Não tanto como se pensa. Há uma pessoa ou outra mais dependente, mas também passa por nós criar uma relação de maior ou menor dependência. Não gosto muito de relações de dependência com ninguém, muito menos com doentes.
Não há doentes que dependem de si?
Há doentes muito antigos que dependem no sentido de que um dia se eu deixar de fazer clínica sofrem com isso. Estão há muitos anos comigo, temos uma história comum muito longa.
Um dos problemas sérios do país é a baixa natalidade. Do que fala com casais consegue perceber porque é que as pessoas hoje têm tão poucos filhos?
Sei duas ou três coisas. Não é a principal razão mas há mais infertilidade. Também há mais recursos para a combater, mas o percurso da fertilização in vitro é duro e complicado. Mas não será a principal razão. Os jovens estão a juntar-se cada vez mais tarde e a sociedade está cada vez mais individualista.
Mais egoísta?
Não chamaria egoísta, porque quando é preciso ajudar os outros as pessoas ajudam. Já não é tão importante para as mulheres como era terem filhos. Antigamente uma mulher que não tinha filhos era vista um bocado como uma mulher de segunda. Hoje em dia a coisa é diferente. E há casais que decidem ter um filho – a média neste momento é 1,3 – por razões financeiras, por razões de vida… A sociologia sabe explicar isso melhor do que eu. Os casais que sigo que não têm filhos é por razões biológicas, portanto não tenho uma visão abrangente.

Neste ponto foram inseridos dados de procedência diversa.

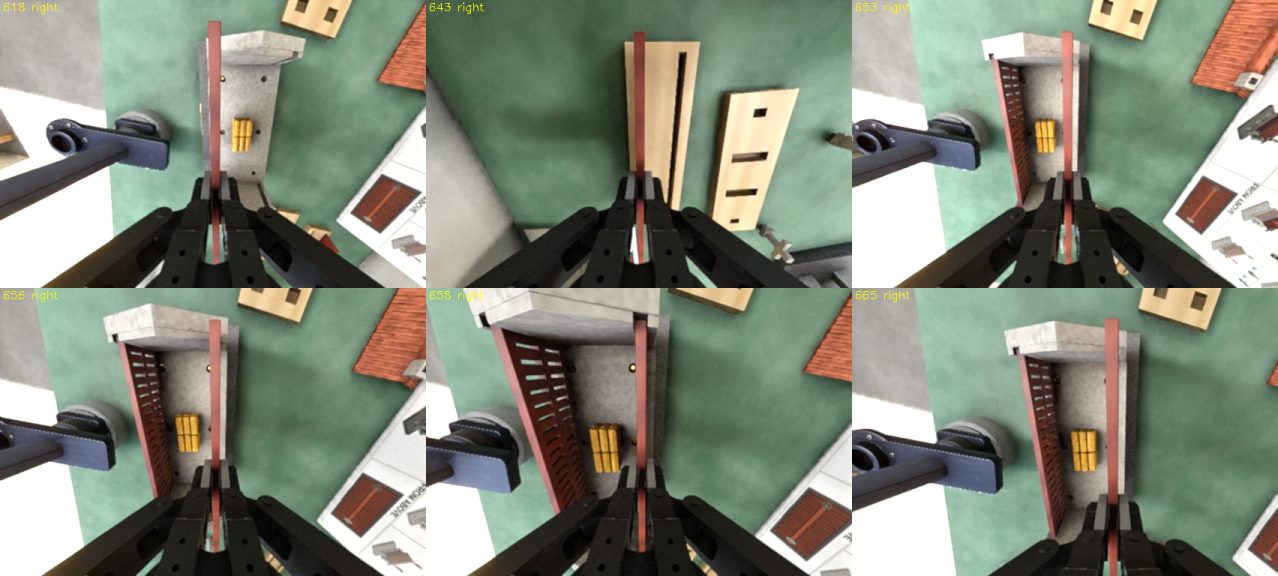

Falou de condições económicas, mas é nos países onde há salários mais elevados que as pessoas têm menos filhos.
A nossa vida muda quando temos o primeiro filho. É uma pessoa sobre a qual vamos ter responsabilidade para o resto da vida. Por outro lado, os filhos também são um fator de stresse. Alguns saem calminhos mas outros não. Eu tenho dois e foram experiências completamente diferentes. Muita gente não está para isso.
Há cada vez mais casamentos que acabam em divórcio e, como me disse, as uniões de facto também estão a aumentar. Acha que o casamento é uma instituição condenada?
Não. Acho que vai continuar a haver pessoas a casar-se. E também há quem decida casar-se ao fim de alguns anos em união de facto. Há um problema que tem a ver com dinheiros, não tem só a ver com questões culturais. O estado de defeito atual do casamento é a comunhão de adquiridos. No futuro acho que vai ser a separação total de bens. Hoje em dia não faz muito sentido que as pessoas comprem uma coisa e tenham de a dividir quando se divorciam. Eu vivo com a minha mulher há 22 anos e não somos casados.
Por convicção ou por conveniência?
Fomos casados os dois antes, temos um filho em comum, ela tem dois filhos [anteriores] e eu tenho uma filha, e não achámos importante, isso só ia complicar as coisas em termos de futuro. A relação não é pior nem melhor por casar. Cada um tem as suas coisas, ela não interfere naquilo que eu compro ou deixo de comprar, eu não interfiro naquilo que ela compra ou deixa de comprar.
O compromisso não é menor?
Não. Há investigações sobre isso e não há diferença nenhuma. É igual e facilita muito as coisas. Eu costumo dizer a brincar à minha mulher: ‘Tu só sabes os carros que eu compro quando eles aparecem aqui à porta’. Enquanto há amigos meus que têm de discutir com a mulher qual é o carro que vão comprar.
E de pedir licença…
Eu sou muito a favor da separação. Cada um tem a sua profissão, as suas coisas. E depois há muitos problemas patrimoniais nos divórcios, os filhos são utilizados nisso. Volta e meia faço mediações de divórcios internacionais e quando há muito dinheiro envolvido é uma chatice. E quanto mais dinheiro há, pior é.
Porquê?
Cada um puxa para seu lado, a ver quem é a pessoa que vai conseguir sacar mais ao outro. Os pobres não têm estes problemas, são problemas só de ricos.